El comando asesino que distribuyó sangre y fuego en la redacción de la revista humorística francesa, no sólo producía un crimen horripilante, no justificable por ninguna acción semejante de la contraparte que sea, sino que ponía en el corazón del planeta otra perspectiva estremecedora para la “época de la imagen del mundo”. No es réplica a nada, sino un ensimismamiento en la producción de imágenes de guerra a través de recortes arquetípicos de imágenes planetarias. Las que se produjeron en escala catastrófica con las Torres Gemelas, y en el simbolismo del degollado universal y del “asesinato en la catedral”, encarnada en los nuevos clérigos sacrificiales –los caricaturistas– y en la otra escena, esta sí imagen del teatro planetario, del policía tirado en la vereda y que mira, quizás en un gesto de clemencia, al agresor que culmina su tarea con la ilustración póstuma de una cruel facilidad: los dos disparos que salen de la Kalashnikov. El desafío simbólico de los dibujantes (generador de obvias incomodidades, de subido escozor) era respondido por una materialidad de muerte que generaba otro tipo de imagen. Llamémoslo el simbolismo del asesinato real, con lo cual el símbolo y lo real adquirían otras dimensiones universales, absolutamente pavorosas. No es mejor la otra opción: hay que recordar, en la absurda bifurcación que poseen las formas de violencia, que los ejércitos occidentales que atacaron Irak, Libia o Malí, no permitieron que se difundieran imágenes de las acciones de guerra y su inevitable cortejo de atropellos contra la vida humana.
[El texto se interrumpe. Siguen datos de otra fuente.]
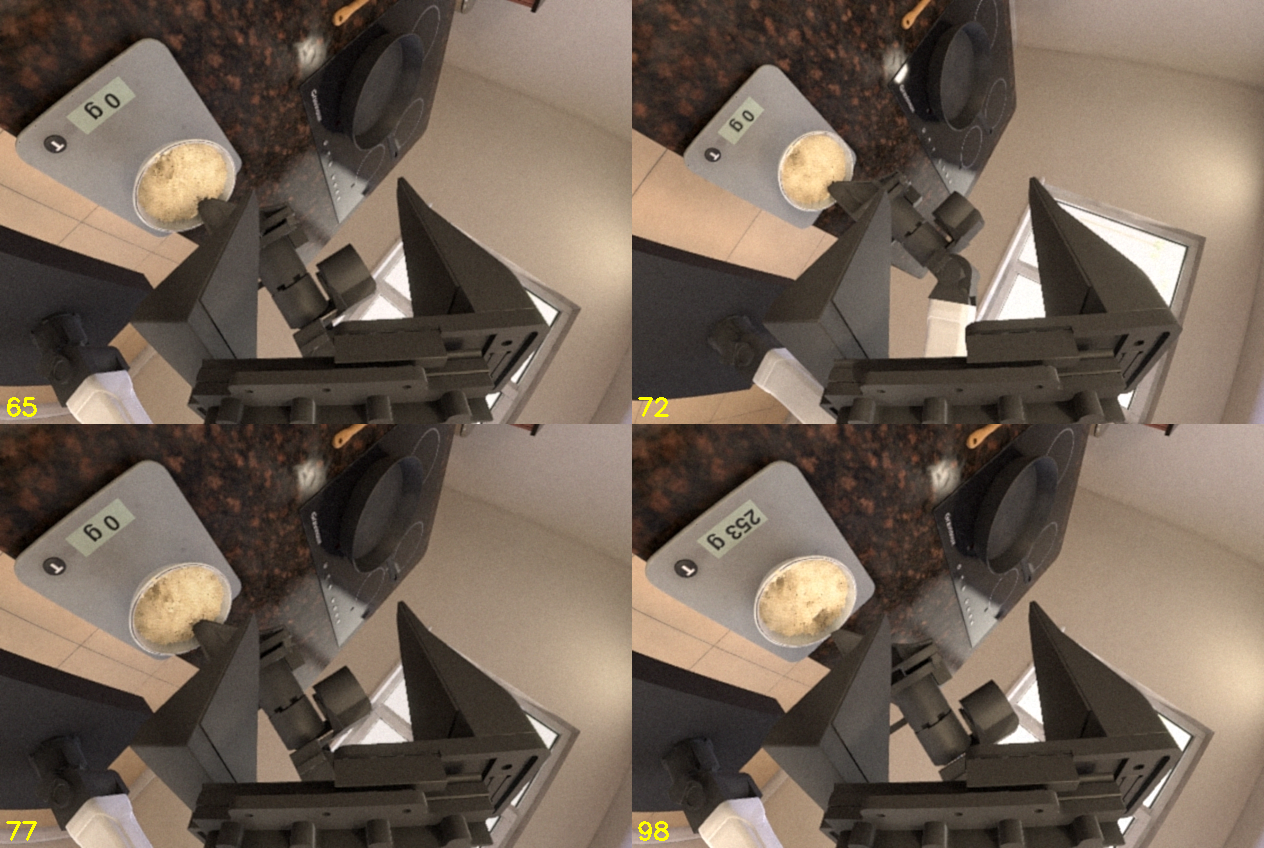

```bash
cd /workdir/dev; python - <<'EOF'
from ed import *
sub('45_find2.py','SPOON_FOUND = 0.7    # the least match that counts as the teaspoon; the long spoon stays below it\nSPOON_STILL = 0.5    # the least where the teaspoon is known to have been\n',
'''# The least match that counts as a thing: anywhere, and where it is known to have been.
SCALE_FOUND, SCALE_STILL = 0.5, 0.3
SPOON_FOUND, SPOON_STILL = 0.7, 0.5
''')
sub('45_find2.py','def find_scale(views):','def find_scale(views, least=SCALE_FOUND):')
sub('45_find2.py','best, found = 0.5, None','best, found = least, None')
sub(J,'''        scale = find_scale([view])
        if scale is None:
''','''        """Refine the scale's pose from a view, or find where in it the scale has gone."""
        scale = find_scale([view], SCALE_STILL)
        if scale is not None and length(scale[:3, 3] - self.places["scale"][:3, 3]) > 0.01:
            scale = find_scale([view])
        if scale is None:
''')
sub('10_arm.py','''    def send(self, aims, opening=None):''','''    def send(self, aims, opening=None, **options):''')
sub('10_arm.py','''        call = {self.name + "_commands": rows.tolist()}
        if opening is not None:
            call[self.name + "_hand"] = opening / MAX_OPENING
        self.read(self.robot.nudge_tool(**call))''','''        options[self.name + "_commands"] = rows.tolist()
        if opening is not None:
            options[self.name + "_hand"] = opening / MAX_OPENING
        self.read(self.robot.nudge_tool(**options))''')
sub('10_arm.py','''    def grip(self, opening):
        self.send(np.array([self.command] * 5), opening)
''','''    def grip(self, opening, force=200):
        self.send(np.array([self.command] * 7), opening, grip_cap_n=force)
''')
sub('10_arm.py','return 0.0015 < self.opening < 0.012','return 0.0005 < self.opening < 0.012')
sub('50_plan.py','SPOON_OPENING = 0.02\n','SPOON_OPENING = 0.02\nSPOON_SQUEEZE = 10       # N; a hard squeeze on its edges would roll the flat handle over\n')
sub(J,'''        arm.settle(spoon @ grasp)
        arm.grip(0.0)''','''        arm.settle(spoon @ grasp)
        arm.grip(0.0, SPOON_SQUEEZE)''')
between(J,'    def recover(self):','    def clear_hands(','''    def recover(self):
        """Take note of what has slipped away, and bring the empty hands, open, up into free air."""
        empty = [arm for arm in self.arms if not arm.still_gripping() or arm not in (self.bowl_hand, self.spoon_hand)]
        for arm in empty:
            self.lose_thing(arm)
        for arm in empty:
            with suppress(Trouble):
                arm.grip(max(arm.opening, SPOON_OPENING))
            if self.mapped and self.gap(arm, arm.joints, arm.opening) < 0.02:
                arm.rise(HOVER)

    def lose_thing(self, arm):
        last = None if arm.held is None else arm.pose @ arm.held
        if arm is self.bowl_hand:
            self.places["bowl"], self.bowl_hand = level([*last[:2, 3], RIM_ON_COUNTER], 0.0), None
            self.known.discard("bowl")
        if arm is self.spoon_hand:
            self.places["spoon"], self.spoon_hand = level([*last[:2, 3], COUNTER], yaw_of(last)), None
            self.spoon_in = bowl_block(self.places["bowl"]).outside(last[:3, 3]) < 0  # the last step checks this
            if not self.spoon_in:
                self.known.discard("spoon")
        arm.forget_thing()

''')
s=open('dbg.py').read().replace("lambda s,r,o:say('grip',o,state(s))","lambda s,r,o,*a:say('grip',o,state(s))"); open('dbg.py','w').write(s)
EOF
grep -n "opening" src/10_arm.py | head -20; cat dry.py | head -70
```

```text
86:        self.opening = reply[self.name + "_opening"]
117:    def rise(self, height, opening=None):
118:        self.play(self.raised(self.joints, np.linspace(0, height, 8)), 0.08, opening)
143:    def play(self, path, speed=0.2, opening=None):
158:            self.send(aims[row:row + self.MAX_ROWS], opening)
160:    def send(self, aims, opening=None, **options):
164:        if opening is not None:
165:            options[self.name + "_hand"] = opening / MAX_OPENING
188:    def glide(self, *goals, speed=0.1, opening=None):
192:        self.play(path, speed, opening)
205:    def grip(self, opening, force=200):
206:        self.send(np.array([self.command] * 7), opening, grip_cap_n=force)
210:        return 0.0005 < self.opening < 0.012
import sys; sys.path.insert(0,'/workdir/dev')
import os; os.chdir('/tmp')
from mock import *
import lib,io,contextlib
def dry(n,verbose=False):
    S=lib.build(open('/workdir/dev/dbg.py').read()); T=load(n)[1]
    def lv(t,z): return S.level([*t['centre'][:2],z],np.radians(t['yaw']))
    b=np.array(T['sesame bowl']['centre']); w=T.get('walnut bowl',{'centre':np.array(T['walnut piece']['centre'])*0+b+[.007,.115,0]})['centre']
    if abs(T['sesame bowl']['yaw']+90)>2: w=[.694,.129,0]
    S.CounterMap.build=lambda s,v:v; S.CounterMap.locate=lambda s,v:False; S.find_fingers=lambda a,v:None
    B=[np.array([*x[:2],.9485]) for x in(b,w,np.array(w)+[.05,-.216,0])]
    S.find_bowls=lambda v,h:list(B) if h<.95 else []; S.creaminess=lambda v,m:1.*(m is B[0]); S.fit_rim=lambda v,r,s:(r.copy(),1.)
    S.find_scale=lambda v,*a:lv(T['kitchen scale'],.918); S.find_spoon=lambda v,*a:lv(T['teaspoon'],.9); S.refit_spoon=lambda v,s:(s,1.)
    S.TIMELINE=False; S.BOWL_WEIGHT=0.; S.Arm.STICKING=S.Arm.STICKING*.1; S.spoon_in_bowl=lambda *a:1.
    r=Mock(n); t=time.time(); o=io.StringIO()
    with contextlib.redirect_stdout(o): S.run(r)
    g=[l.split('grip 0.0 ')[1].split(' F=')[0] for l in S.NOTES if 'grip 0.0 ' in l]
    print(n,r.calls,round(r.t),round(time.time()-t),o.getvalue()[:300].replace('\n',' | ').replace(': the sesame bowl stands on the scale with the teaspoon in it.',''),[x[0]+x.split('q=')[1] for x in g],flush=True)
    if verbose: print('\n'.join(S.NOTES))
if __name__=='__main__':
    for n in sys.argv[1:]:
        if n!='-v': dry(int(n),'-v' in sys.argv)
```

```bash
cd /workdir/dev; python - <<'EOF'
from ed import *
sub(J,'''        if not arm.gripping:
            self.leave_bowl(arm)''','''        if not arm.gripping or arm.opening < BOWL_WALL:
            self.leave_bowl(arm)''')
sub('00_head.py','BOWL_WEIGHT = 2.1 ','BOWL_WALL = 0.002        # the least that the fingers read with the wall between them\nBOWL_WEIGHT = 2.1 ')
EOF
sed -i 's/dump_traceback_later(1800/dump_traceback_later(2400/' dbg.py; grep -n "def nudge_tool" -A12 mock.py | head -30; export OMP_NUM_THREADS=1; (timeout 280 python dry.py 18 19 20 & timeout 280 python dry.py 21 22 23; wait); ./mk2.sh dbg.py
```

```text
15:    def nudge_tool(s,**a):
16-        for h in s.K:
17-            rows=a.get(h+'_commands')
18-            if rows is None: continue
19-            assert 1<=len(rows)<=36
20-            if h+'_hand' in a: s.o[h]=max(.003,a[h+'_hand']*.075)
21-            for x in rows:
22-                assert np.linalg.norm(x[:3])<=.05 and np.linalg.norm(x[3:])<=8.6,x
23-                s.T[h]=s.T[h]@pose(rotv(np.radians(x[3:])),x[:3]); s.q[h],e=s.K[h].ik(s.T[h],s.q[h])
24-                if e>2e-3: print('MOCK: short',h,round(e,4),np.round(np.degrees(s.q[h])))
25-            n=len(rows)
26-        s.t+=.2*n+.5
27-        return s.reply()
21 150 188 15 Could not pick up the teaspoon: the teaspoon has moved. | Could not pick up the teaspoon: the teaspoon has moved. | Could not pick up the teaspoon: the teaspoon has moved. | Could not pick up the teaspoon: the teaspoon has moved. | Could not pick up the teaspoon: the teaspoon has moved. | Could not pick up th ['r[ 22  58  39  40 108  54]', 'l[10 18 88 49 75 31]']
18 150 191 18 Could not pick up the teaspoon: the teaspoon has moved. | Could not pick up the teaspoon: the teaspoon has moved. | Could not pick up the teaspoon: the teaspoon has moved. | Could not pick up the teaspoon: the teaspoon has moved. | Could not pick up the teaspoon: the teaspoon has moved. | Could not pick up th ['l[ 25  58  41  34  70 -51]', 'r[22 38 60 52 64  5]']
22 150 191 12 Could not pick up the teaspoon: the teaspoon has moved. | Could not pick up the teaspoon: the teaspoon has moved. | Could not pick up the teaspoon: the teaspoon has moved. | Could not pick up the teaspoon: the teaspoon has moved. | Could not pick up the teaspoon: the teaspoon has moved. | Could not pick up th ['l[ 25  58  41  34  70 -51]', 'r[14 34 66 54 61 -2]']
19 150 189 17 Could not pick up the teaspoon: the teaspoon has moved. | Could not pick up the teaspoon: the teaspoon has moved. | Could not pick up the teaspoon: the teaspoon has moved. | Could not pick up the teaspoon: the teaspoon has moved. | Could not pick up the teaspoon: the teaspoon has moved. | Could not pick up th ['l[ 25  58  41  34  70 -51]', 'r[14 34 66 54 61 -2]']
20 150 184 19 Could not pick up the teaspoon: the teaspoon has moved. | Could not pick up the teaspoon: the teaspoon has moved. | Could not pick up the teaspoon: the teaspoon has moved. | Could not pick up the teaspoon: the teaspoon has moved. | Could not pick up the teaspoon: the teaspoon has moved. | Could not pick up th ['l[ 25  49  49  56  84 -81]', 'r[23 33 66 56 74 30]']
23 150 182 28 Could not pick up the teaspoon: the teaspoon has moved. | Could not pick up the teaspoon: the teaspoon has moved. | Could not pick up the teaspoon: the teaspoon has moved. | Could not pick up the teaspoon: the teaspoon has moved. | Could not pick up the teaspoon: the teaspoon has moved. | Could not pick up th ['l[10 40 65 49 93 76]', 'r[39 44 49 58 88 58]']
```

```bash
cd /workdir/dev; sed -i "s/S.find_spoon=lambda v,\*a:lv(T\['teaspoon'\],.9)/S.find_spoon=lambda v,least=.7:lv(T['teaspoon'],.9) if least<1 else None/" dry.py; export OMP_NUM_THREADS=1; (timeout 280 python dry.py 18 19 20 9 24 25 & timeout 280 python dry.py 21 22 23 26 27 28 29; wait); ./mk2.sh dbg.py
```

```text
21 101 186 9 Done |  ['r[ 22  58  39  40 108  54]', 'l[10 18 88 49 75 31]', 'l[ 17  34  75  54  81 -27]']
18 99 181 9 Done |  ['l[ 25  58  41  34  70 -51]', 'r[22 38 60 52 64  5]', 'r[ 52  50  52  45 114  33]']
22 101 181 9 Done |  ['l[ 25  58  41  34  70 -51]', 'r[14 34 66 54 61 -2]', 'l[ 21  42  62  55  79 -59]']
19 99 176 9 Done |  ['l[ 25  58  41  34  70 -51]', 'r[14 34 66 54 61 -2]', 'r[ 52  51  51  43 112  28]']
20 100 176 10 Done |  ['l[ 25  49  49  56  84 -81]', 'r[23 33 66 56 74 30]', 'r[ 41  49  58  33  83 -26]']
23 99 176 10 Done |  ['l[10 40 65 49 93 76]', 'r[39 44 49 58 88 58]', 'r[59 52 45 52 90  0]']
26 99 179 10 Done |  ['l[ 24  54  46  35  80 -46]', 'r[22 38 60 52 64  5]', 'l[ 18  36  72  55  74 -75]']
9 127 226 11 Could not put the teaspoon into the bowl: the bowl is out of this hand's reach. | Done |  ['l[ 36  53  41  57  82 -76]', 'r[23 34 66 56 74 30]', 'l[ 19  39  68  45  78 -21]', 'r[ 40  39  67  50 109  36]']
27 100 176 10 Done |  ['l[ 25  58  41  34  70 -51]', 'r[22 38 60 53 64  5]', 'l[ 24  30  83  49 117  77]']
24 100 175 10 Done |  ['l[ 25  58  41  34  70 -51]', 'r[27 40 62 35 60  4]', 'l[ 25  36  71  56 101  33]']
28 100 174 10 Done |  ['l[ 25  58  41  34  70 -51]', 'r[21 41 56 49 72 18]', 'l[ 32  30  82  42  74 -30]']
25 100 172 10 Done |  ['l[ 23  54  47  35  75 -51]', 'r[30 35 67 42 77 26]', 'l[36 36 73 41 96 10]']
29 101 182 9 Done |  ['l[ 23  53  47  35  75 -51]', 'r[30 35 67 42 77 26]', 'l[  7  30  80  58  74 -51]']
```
Repensar estos temas a partir de teorías democráticas de la imagen –a eso hay que llegar–, es ya casi lo mismo que ahondar en los mejores argumentos para evitar la derechización definitiva de Europa, la conversión de las religiones mundiales en “teologías-políticas” justificatorias de instituciones que se constituyen a través de cualquier tipo de poder artillado, los cercamientos territoriales que impiden –medievalizando la historia contemporánea– toda circulación de personas, tanto en aeropuertos como en cualquier suerte de frontera, y el tributo nocturnal que todos pagamos al surgimiento hegemónico de las tesis sobre la seguridad como fortuna final de todo razonamiento político.